Светлый фон

Пуховецкий, как ни старался, не мог до конца объяснить себе происходящее. Атаман, на которого все указывало как на несомненного предводителя связанной с татарами шайки, легко выходил сухим из воды, и второй раз за год отдавал на суд толпы и на смерть еще недавно уважаемых казаков, своих же приближенных. Но Черепаху, открыто бросившего вызов его власти, он зачем-то спас от гибели, и толпа, несмотря на всю на свою ненависть к Дворцевому, к слову, тоже не совсем понятную, и пальцем его не тронула. Впрочем, эти размышления надо было отложить до поры до времени, так как в эту минуту Пуховецким и всеми казаками, а может быть даже и атаманом, владел не разум, а чувства. Двое из свиты Чорного подняли его на плечи, и атаман снова обратился к казакам:

– Паны-молодцы! Прибили мы своих бешеных псов – то дело нужное, да от него честь невелика. Пора нам врагами посерьезнее заняться, засиделись мы, братцы, на Сечи. Пора бы и подняться нам за вольности войсковые и веру православную. Получил я вчера грамоту от Богдана Михайловича: пишет он, что царь московский пошел на Литву, и едва ли не половину Белой Руси уже взял. Теперь и нам все силы туда же надо бросить, чтобы ляхов до конца сломить. Похоже, панове, недолго им, поганцам, осталось: конец приходит Республике. Объявляю завтра поход!

С этими словами атаман бережно, с торжественным выражением лица, поднял над своей головой булаву. Это значило, что с завтрашнего дня разгульная жизнь Сечи прекращается, и вступают в силу законы походного времени, запрещавшие пьянство и гульбу, и превращавшие кошевого из одного из казаков в неограниченного монарха.

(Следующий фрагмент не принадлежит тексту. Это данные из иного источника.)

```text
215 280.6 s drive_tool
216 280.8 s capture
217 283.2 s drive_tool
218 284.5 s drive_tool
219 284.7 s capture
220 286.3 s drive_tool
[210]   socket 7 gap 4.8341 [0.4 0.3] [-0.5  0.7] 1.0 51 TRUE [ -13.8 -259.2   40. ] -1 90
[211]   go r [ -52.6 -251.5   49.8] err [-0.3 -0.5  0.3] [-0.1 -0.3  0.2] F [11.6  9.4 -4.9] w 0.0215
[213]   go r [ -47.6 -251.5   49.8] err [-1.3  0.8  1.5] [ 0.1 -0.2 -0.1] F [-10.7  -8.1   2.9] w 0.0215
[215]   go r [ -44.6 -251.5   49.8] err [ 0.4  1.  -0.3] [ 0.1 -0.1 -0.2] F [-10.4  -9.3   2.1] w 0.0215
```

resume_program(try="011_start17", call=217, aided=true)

Восторг, охвативший казаков, был неописуем. Откуда-то было принесено изящное, хотя и сильно потрепанное и без одной ножки, польское кресло, на которое, как на трон, посадили царевича Ивана, и принялись носить его по площади. Казаки, мимо которых проходила процессия с царской особой, кланялись в пояс, а некоторые падали ниц или старались поцеловать монаршую руку. Ивану такое проявление верноподданнических чувств казалось, пожалуй, чрезмерным, но запорожцев, как разыгравшихся детей, было не остановить. Смущенный Пуховецкий, плохо представлявший себе церемониал общения царя с народом, поначалу благословлял всех двумя пальцами, вроде попа, но потом стал просто благосклонно кивать, то налево, то направо.

Но так же, как и разыгравшиеся дети, подвыпившее лыцарство не отличалось постоянством в своих увлечениях. По традиции, перед выходом в поход атаман велел открыть все шинки, которых на Сечи было не меньше полусотни, и приказал наливать спиртное всякому желающему вволю, за счет войсковой казны. Поэтому казаки, отдав должные почести царевичу, начали быстро расходиться с площади по предместью и располагавшимся там питейным заведениям. Но не все были удовлетворены и этой щедростью атамана: часть запорожцев ринулась на базар, чтобы, воспользовавшись общей неразберихой, пограбить там лавки. Торговцы, вполне готовые к такому обороту событий, начали храбро отбиваться от грабителей, не ограничиваясь холодным оружием, но также отгоняя гультяев слаженным огнем из пищалей, и вскоре вынудили их с позором отступить с затянутой пороховым дымом рыночной площади. Другие казаки, постарше и поразумнее, пользовались случаем, чтобы переговорить с атаманом и другой старшиной, и плотно обступили Чорного сотоварищи. Вскоре вокруг Ивана осталось только несколько человек наиболее убежденных приверженцев московского престола, которые продолжали, словно по привычке, носить Пуховецкого по площади, а тот, стараясь не терять достоинства, продолжал с ними беседовать. Слева к креслу пристроился невысокий и коренастый казак с изрядным брюшком, который поначалу не обратил на себя внимания Пуховецкого, но постепенно подбирался все ближе и ближе к Ивану, пока, наконец, не оказался совсем рядом с ним. Казак до поры до времени молчал и буравил снизу вверх Ивана взглядом, который показался тому очень знакомым. Когда Пуховецкий вгляделся как следует в лицо казака, то выяснилось, что перед ним был, собственной персоной, бывший иванов хозяин – Ильяш. Одет он был по всем запорожским правилам, в шаровары, черкеску, кафтан и высокую шапку, и такой наряд оказался, на удивление, к лицу караготу. Ильяш сбрил бороду, зато обильно смазал чем-то и тщательно расчесал усы, а голову выбрил наполовину, так, чтобы было похоже на чуб. Ему даже хватило наглости закрутить прядь волос за ухо, как полагалось делать только старым и испытанным казакам. Словом, зрелище было незаурядным даже для много повидавшей Сечи, где кто только не находил себе пристанище.